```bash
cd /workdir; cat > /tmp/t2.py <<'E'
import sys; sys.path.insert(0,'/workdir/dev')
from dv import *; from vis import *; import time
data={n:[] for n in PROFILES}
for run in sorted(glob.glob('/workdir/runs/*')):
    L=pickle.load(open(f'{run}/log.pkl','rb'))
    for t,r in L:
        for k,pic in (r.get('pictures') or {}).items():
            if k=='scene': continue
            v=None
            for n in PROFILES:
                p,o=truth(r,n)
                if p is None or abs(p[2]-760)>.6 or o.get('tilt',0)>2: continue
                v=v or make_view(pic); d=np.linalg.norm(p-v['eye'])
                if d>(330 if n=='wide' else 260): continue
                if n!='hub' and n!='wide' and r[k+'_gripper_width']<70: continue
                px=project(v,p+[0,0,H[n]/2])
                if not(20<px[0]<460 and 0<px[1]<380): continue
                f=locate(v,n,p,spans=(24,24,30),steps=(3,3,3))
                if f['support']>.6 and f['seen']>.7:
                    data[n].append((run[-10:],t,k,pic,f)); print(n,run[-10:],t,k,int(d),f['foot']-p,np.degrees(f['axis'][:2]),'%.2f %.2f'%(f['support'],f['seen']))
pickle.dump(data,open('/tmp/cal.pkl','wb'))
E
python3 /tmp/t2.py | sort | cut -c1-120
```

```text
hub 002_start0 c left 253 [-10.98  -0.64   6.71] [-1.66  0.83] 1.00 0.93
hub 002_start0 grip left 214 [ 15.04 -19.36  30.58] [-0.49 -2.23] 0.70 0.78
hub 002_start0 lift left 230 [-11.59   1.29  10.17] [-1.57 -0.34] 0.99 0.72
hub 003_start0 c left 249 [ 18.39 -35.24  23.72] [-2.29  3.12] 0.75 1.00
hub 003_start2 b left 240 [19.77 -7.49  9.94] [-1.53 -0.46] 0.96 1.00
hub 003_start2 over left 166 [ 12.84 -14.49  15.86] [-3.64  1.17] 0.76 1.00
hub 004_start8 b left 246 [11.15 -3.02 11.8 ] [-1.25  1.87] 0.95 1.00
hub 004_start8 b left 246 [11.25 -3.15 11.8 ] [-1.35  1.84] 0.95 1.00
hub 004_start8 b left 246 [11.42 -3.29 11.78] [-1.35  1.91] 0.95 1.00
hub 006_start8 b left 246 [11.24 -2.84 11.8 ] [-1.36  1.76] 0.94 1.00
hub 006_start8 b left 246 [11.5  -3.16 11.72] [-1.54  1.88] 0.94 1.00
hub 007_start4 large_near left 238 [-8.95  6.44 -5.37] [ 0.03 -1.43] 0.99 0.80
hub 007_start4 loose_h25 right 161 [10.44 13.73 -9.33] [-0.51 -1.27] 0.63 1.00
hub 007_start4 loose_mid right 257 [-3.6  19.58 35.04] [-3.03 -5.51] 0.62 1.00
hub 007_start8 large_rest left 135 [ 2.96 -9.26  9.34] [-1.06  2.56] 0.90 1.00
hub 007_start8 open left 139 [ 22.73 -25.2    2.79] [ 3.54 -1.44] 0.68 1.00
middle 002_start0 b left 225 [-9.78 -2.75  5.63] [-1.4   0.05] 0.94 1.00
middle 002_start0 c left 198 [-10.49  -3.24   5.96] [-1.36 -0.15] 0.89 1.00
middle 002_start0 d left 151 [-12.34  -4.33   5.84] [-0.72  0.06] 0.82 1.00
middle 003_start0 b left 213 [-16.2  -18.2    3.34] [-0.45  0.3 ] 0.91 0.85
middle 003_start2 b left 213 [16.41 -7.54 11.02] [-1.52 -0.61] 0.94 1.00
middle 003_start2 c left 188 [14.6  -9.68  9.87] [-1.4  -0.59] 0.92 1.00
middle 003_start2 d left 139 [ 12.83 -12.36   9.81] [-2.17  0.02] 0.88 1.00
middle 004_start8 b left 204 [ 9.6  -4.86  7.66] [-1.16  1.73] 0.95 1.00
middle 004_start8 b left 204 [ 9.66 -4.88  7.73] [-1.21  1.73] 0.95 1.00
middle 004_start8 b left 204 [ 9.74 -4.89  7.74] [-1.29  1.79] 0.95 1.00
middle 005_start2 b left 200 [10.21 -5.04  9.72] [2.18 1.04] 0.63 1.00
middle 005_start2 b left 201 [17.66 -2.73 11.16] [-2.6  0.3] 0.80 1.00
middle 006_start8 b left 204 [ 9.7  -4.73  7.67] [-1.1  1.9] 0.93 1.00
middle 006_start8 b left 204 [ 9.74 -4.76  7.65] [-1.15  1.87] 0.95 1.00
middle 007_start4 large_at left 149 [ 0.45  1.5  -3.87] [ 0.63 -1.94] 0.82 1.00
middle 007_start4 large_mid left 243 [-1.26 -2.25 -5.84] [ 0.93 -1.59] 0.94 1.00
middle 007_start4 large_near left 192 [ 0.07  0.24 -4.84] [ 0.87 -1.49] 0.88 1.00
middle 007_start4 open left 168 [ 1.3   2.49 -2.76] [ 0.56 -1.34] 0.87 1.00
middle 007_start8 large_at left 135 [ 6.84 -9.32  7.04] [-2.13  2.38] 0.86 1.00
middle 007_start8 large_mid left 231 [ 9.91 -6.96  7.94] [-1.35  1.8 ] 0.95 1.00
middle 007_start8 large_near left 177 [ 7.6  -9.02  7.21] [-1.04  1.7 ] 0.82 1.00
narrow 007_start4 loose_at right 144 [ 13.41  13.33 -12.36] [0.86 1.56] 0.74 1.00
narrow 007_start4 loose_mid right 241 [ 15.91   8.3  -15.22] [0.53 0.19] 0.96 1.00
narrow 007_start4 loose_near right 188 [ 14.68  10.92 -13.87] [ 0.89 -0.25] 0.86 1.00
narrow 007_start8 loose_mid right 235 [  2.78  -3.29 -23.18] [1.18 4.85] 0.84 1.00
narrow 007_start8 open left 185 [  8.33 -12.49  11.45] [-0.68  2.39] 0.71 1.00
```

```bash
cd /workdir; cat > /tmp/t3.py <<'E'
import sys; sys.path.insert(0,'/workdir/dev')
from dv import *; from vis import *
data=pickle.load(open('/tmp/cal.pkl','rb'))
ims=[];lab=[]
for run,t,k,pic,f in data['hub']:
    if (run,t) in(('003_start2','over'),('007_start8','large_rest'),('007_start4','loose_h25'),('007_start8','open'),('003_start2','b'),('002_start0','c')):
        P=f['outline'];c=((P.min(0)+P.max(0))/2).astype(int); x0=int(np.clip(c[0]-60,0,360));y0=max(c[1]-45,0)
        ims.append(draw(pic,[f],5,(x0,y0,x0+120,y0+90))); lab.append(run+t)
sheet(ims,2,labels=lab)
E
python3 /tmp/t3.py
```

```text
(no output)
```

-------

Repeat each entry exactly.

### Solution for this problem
```bash
cd /workdir; cat > /tmp/t2.py <<'E'
import sys; sys.path.insert(0,'/workdir/dev')
from dv import *; from vis import *; import time
data={n:[] for n in PROFILES}
for run in sorted(glob.glob('/workdir/runs/*')):
    L=pickle.load(open(f'{run}/log.pkl','rb'))
    for t,r in L:
        for k,pic in (r.get('pictures') or {}).items():
            if k=='scene': continue
            v=None
            for n in PROFILES:
                p,o=truth(r,n)
                if p is None or abs(p[2]-760)>.6 or o.get('tilt',0)>2: continue
                v=v or make_view(pic); d=np.linalg.norm(p-v['eye'])
                if d>(330 if n=='wide' else 260): continue
                if n!='hub' and n!='wide' and r[k+'_gripper_width']<70: continue
                px=project(v,p+[0,0,H[n]/2])
                if not(20<px[0]<460 and 0<px[1]<380): continue
                f=locate(v,n,p,spans=(24,24,30),steps=(3,3,3))
                if f['support']>.6 and f['seen']>.7:
                    data[n].append((run[-10:],t,k,pic,f)); print(n,run[-10:],t,k,int(d),f['foot']-p,np.degrees(f['axis'][:2]),'%.2f %.2f'%(f['support'],f['seen']))
pickle.dump(data,open('/tmp/cal.pkl','wb'))
E
python3 /tmp/t2.py | sort | cut -c1-120
```

```text
hub 002_start0 c left 253 [-10.98  -0.64   6.71] [-1.66  0.83] 1.00 0.93
hub 002_start0 grip left 214 [ 15.04 -19.36  30.58] [-0.49 -2.23] 0.70 0.78
hub 002_start0 lift left 230 [-11.59   1.29  10.17] [-1.57 -0.34] 0.99 0.72
hub 003_start0 c left 249 [ 18.39 -35.24  23.72] [-2.29  3.12] 0.75 1.00
hub 003_start2 b left 240 [19.77 -7.49  9.94] [-1.53 -0.46] 0.96 1.00
hub 003_start2 over left 166 [ 12.84 -14.49  15.86] [-3.64  1.17] 0.76 1.00
hub 004_start8 b left 246 [11.15 -3.02 11.8 ] [-1.25  1.87] 0.95 1.00
hub 004_start8 b left 246 [11.25 -3.15 11.8 ] [-1.35  1.84] 0.95 1.00
hub 004_start8 b left 246 [11.42 -3.29 11.78] [-1.35  1.91] 0.95 1.00
hub 006_start8 b left 246 [11.24 -2.84 11.8 ] [-1.36  1.76] 0.94 1.00
hub 006_start8 b left 246 [11.5  -3.16 11.72] [-1.54  1.88] 0.94 1.00
hub 007_start4 large_near left 238 [-8.95  6.44 -5.37] [ 0.03 -1.43] 0.99 0.80
hub 007_start4 loose_h25 right 161 [10.44 13.73 -9.33] [-0.51 -1.27] 0.63 1.00
hub 007_start4 loose_mid right 257 [-3.6  19.58 35.04] [-3.03 -5.51] 0.62 1.00
hub 007_start8 large_rest left 135 [ 2.96 -9.26  9.34] [-1.06  2.56] 0.90 1.00
hub 007_start8 open left 139 [ 22.73 -25.2    2.79] [ 3.54 -1.44] 0.68 1.00
middle 002_start0 b left 225 [-9.78 -2.75  5.63] [-1.4   0.05] 0.94 1.00
middle 002_start0 c left 198 [-10.49  -3.24   5.96] [-1.36 -0.15] 0.89 1.00
middle 002_start0 d left 151 [-12.34  -4.33   5.84] [-0.72  0.06] 0.82 1.00
middle 003_start0 b left 213 [-16.2  -18.2    3.34] [-0.45  0.3 ] 0.91 0.85
middle 003_start2 b left 213 [16.41 -7.54 11.02] [-1.52 -0.61] 0.94 1.00
middle 003_start2 c left 188 [14.6  -9.68  9.87] [-1.4  -0.59] 0.92 1.00
middle 003_start2 d left 139 [ 12.83 -12.36   9.81] [-2.17  0.02] 0.88 1.00
middle 004_start8 b left 204 [ 9.6  -4.86  7.66] [-1.16  1.73] 0.95 1.00
middle 004_start8 b left 204 [ 9.66 -4.88  7.73] [-1.21  1.73] 0.95 1.00
middle 004_start8 b left 204 [ 9.74 -4.89  7.74] [-1.29  1.79] 0.95 1.00
middle 005_start2 b left 200 [10.21 -5.04  9.72] [2.18 1.04] 0.63 1.00
middle 005_start2 b left 201 [17.66 -2.73 11.16] [-2.6  0.3] 0.80 1.00
middle 006_start8 b left 204 [ 9.7  -4.73  7.67] [-1.1  1.9] 0.93 1.00
middle 006_start8 b left 204 [ 9.74 -4.76  7.65] [-1.15  1.87] 0.95 1.00
middle 007_start4 large_at left 149 [ 0.45  1.5  -3.87] [ 0.63 -1.94] 0.82 1.00
middle 007_start4 large_mid left 243 [-1.26 -2.25 -5.84] [ 0.93 -1.59] 0.94 1.00
middle 007_start4 large_near left 192 [ 0.07  0.24 -4.84] [ 0.87 -1.49] 0.88 1.00
middle 007_start4 open left 168 [ 1.3   2.49 -2.76] [ 0.56 -1.34] 0.87 1.00
middle 007_start8 large_at left 135 [ 6.84 -9.32  7.04] [-2.13  2.38] 0.86 1.00
middle 007_start8 large_mid left 231 [ 9.91 -6.96  7.94] [-1.35  1.8 ] 0.95 1.00
middle 007_start8 large_near left 177 [ 7.6  -9.02  7.21] [-1.04  1.7 ] 0.82 1.00
narrow 007_start4 loose_at right 144 [ 13.41  13.33 -12.36] [0.86 1.56] 0.74 1.00
narrow 007_start4 loose_mid right 241 [ 15.91   8.3  -15.22] [0.53 0.19] 0.96 1.00
narrow 007_start4 loose_near right 188 [ 14.68  10.92 -13.87] [ 0.89 -0.25] 0.86 1.00
narrow 007_start8 loose_mid right 235 [  2.78  -3.29 -23.18] [1.18 4.85] 0.84 1.00
narrow 007_start8 open left 185 [  8.33 -12.49  11.45] [-0.68  2.39] 0.71 1.00
```

```bash
cd /workdir; cat > /tmp/t3.py <<'E'
import sys; sys.path.insert(0,'/workdir/dev')
from dv import *; from vis import *
data=pickle.load(open('/tmp/cal.pkl','rb'))
ims=[];lab=[]
for run,t,k,pic,f in data['hub']:
    if (run,t) in(('003_start2','over'),('007_start8','large_rest'),('007_start4','loose_h25'),('007_start8','open'),('003_start2','b'),('002_start0','c')):
        P=f['outline'];c=((P.min(0)+P.max(0))/2).astype(int); x0=int(np.clip(c[0]-60,0,360));y0=max(c[1]-45,0)
        ims.append(draw(pic,[f],5,(x0,y0,x0+120,y0+90))); lab.append(run+t)
sheet(ims,2,labels=lab)
E
python3 /tmp/t3.py
```

```text
(no output)
```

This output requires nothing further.